Identifying statistical dependence in genomic sequences via mutual information estimates
H.M. Aktulga, I. Kontoyiannis, L.A. Lyznik, L. Szpankowski, A.Y. Grama, and W. Szpankowski

TL;DR
This paper introduces an information-theoretic method based on mutual information to identify and quantify statistical dependencies in genomic sequences, aiding in understanding genetic structures and variations.
Contribution
The paper presents a novel, precise methodology using mutual information for detecting dependencies in DNA and RNA sequences, with applications in gene analysis and genetic profiling.
Findings
Detected significant dependencies in maize gene regions.
Effectively identified short tandem repeats in DNA data.

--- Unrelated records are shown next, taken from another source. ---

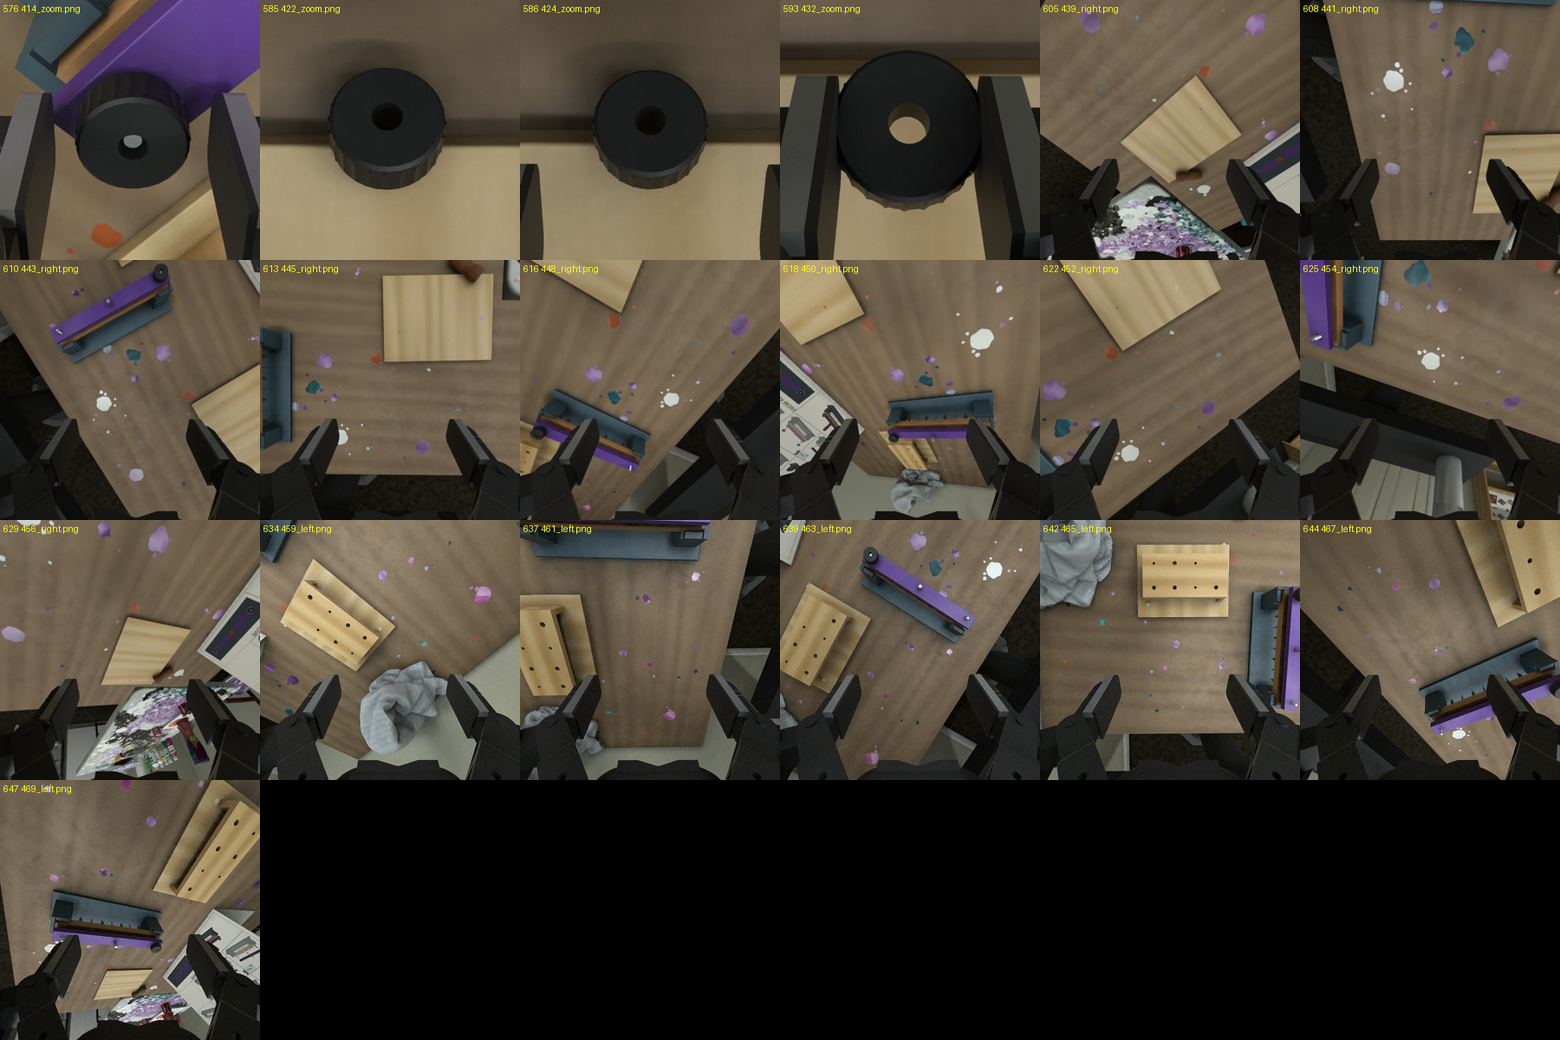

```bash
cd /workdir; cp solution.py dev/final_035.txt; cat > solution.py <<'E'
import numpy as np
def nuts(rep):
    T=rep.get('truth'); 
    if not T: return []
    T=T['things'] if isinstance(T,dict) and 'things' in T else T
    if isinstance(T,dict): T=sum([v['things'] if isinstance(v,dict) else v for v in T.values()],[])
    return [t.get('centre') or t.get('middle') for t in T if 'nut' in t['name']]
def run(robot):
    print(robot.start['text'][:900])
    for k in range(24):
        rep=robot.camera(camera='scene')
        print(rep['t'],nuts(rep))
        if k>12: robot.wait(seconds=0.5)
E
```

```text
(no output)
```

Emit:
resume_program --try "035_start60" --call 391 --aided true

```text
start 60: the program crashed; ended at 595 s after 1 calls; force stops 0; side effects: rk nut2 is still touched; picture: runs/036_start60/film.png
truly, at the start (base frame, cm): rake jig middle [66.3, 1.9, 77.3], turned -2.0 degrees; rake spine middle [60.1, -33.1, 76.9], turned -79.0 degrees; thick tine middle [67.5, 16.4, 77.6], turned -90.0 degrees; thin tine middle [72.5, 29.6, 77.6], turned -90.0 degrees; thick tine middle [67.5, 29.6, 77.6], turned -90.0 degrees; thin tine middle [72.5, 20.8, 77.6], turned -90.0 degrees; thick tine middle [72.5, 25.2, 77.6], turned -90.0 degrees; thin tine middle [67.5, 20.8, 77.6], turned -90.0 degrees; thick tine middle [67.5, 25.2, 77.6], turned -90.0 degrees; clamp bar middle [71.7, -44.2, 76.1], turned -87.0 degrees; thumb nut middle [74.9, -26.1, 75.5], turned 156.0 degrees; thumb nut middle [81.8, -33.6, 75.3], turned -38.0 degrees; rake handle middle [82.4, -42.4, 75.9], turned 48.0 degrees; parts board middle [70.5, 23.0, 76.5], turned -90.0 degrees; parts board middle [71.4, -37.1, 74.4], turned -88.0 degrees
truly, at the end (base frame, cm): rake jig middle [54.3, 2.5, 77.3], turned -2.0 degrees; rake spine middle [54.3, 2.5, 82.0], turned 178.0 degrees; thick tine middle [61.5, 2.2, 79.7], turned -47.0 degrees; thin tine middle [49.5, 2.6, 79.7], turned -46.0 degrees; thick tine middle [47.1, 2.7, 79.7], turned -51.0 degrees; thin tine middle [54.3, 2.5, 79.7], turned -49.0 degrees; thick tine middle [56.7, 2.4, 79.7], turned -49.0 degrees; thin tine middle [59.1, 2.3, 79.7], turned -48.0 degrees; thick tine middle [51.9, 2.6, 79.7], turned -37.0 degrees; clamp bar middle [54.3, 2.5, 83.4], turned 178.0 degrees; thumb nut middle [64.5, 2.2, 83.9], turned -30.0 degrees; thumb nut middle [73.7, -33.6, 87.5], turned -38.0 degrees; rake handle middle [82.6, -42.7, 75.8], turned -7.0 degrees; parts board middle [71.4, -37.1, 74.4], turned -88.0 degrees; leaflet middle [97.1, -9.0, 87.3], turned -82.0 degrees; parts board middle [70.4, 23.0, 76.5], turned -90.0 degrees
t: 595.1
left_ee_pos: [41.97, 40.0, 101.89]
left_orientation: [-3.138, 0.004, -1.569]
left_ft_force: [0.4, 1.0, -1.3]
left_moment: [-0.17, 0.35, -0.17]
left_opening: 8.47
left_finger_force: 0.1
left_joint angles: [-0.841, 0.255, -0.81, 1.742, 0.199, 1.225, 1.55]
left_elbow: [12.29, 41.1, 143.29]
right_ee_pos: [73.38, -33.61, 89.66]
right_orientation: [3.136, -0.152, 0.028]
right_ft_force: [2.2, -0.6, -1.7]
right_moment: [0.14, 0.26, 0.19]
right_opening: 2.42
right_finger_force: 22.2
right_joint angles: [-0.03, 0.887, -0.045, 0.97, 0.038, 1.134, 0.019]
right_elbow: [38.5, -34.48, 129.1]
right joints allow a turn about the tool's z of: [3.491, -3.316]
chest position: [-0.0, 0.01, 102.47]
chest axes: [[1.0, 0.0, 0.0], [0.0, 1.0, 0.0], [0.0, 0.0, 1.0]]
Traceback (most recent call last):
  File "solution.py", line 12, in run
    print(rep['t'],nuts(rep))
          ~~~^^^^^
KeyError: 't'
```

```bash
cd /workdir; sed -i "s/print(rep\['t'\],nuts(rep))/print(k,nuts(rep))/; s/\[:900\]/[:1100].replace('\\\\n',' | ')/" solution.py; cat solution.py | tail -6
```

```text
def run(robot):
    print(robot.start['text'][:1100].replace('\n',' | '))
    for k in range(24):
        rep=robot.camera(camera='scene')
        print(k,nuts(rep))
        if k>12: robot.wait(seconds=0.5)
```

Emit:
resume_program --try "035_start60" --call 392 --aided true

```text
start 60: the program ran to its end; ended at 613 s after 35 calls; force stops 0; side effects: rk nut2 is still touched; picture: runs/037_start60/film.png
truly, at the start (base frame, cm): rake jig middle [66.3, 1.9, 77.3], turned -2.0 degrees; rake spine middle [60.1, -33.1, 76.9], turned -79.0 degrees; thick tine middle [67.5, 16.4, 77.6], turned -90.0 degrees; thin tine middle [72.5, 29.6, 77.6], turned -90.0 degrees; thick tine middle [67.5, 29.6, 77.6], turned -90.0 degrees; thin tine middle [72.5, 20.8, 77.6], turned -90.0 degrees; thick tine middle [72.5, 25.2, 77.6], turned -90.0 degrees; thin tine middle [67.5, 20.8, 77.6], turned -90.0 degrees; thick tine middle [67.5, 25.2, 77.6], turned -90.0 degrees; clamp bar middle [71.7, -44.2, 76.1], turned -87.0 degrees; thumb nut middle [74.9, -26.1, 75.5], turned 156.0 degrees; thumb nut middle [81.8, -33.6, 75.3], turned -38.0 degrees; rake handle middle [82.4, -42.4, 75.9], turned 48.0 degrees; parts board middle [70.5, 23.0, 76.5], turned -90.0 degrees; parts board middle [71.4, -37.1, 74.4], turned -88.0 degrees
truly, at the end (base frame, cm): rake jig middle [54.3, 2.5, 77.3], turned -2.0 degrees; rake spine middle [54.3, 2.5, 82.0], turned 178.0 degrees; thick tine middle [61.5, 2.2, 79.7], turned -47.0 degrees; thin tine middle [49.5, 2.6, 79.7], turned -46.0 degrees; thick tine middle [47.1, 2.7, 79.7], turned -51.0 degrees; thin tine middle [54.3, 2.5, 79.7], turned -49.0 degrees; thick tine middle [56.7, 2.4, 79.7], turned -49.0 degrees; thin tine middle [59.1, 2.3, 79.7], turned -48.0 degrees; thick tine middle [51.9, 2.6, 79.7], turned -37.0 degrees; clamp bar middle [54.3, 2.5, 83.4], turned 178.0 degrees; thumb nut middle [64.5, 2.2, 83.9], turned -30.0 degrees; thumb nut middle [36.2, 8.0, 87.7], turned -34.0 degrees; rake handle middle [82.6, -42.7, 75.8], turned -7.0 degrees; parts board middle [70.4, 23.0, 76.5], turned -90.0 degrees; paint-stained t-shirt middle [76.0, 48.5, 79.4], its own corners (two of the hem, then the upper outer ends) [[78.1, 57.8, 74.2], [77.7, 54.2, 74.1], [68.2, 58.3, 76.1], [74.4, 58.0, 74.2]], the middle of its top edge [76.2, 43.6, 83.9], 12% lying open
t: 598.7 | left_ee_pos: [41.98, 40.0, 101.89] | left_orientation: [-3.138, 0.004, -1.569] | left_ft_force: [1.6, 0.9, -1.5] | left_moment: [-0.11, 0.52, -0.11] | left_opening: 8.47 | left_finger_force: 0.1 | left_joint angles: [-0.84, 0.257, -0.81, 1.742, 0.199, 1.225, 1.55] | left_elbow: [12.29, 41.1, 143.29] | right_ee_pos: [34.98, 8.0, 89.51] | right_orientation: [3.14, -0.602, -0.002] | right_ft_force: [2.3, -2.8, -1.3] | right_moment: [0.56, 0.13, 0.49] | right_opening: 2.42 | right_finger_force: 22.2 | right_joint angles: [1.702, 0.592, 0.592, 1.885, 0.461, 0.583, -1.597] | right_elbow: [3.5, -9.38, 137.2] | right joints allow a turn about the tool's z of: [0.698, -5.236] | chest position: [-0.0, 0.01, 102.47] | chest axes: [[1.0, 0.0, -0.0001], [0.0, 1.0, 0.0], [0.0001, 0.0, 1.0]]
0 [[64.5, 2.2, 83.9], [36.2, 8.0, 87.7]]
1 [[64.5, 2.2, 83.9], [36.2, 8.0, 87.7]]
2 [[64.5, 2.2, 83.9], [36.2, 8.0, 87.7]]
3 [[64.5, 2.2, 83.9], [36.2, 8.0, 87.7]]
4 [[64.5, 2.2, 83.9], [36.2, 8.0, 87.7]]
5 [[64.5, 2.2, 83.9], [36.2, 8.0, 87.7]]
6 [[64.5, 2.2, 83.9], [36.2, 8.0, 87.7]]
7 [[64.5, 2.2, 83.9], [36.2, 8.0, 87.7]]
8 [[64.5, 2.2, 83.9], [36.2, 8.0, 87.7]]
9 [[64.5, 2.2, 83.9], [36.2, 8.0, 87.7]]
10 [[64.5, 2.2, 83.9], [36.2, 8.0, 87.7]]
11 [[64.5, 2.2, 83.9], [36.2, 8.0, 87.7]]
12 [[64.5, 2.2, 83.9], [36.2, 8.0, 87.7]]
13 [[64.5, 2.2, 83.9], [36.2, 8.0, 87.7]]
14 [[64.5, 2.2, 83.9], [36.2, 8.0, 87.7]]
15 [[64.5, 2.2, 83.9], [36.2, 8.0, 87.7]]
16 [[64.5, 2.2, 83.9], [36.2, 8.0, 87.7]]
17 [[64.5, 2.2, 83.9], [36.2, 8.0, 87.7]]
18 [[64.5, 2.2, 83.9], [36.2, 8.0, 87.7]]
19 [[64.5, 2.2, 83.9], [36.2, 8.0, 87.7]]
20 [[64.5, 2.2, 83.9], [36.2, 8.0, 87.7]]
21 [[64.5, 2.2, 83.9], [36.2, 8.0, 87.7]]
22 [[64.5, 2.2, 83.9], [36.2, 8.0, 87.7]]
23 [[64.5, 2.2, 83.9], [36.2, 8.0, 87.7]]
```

Method proved reliable for biological sequence analysis.
Abstract
Questions of understanding and quantifying the representation and amount of information in organisms have become a central part of biological research, as they potentially hold the key to fundamental advances. In this paper, we demonstrate the use of information-theoretic tools for the task of identifying segments of biomolecules (DNA or RNA) that are statistically correlated. We develop a precise and reliable methodology, based on the notion of mutual information, for finding and extracting statistical as well as structural dependencies. A simple threshold function is defined, and its use in quantifying the level of significance of dependencies between biological segments is explored. These tools are used in two specific applications. First, for the identification of correlations between different parts of the maize zmSRp32 gene. There, we find significant dependencies between the 5'…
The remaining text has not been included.